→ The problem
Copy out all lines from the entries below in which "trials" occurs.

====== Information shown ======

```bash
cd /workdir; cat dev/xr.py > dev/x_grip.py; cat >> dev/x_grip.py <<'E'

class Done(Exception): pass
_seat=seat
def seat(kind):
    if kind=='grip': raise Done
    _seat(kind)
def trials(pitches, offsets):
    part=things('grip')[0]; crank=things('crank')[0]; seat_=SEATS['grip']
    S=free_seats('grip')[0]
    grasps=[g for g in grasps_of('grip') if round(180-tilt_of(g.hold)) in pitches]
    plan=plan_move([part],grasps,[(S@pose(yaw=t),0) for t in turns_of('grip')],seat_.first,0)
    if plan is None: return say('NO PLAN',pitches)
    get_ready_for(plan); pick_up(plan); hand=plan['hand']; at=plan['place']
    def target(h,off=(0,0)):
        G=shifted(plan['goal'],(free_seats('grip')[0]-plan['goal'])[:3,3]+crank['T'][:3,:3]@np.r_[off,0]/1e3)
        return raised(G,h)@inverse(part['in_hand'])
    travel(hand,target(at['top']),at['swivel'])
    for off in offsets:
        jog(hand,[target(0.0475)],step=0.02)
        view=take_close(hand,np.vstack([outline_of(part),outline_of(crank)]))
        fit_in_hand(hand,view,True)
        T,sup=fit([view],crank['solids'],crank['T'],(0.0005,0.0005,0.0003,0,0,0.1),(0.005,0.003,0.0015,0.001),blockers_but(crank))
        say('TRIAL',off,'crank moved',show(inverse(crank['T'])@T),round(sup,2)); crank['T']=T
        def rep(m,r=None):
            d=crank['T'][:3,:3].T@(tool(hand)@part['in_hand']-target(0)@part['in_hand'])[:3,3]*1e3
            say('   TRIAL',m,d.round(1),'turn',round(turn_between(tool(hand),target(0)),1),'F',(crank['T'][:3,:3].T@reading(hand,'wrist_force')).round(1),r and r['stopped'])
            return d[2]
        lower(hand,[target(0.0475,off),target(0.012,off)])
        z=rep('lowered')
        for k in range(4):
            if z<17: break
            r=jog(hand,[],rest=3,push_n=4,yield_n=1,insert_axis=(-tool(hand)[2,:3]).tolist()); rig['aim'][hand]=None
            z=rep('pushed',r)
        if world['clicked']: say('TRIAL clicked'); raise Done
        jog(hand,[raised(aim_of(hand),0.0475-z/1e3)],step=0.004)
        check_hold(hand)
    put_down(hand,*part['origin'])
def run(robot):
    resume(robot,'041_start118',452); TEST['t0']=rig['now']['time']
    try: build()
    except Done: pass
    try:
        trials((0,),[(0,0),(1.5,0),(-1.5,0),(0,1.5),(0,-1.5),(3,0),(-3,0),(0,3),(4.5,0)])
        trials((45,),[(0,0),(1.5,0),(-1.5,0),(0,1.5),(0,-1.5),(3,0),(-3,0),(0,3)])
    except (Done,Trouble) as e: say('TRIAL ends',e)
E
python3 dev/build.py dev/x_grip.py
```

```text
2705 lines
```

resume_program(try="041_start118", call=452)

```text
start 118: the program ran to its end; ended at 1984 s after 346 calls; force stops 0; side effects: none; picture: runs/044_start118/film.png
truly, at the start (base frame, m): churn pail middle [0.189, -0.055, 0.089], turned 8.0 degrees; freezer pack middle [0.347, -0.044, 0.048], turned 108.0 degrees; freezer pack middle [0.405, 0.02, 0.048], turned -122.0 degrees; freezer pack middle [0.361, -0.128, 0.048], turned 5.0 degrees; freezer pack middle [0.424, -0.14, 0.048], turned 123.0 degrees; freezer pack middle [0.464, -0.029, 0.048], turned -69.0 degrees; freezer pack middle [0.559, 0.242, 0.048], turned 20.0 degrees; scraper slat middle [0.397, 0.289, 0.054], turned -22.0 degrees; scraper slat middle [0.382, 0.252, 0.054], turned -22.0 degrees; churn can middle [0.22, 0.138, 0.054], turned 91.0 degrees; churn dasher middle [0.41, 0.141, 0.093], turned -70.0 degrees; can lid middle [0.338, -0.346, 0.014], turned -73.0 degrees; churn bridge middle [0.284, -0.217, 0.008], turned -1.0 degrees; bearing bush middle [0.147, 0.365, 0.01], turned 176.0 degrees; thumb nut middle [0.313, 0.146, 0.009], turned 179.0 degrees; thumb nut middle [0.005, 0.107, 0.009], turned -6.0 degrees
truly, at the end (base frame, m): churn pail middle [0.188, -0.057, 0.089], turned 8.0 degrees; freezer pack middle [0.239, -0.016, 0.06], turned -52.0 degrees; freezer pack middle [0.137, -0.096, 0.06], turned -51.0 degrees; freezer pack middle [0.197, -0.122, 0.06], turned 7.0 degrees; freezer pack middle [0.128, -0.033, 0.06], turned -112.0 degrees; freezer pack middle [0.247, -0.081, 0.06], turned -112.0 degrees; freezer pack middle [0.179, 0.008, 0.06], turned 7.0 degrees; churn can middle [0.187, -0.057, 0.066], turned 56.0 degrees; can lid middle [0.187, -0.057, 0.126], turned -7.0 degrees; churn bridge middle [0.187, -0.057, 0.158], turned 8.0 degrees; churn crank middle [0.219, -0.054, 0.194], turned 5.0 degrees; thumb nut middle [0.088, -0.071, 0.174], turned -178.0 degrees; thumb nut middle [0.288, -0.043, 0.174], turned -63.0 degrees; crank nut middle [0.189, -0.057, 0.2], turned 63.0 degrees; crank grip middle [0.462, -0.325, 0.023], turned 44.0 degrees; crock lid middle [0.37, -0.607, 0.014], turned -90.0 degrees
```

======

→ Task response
def trials(pitches, offsets):
        trials((0,),[(0,0),(1.5,0),(-1.5,0),(0,1.5),(0,-1.5),(3,0),(-3,0),(0,3),(4.5,0)])
        trials((45,),[(0,0),(1.5,0),(-1.5,0),(0,1.5),(0,-1.5),(3,0),(-3,0),(0,3)])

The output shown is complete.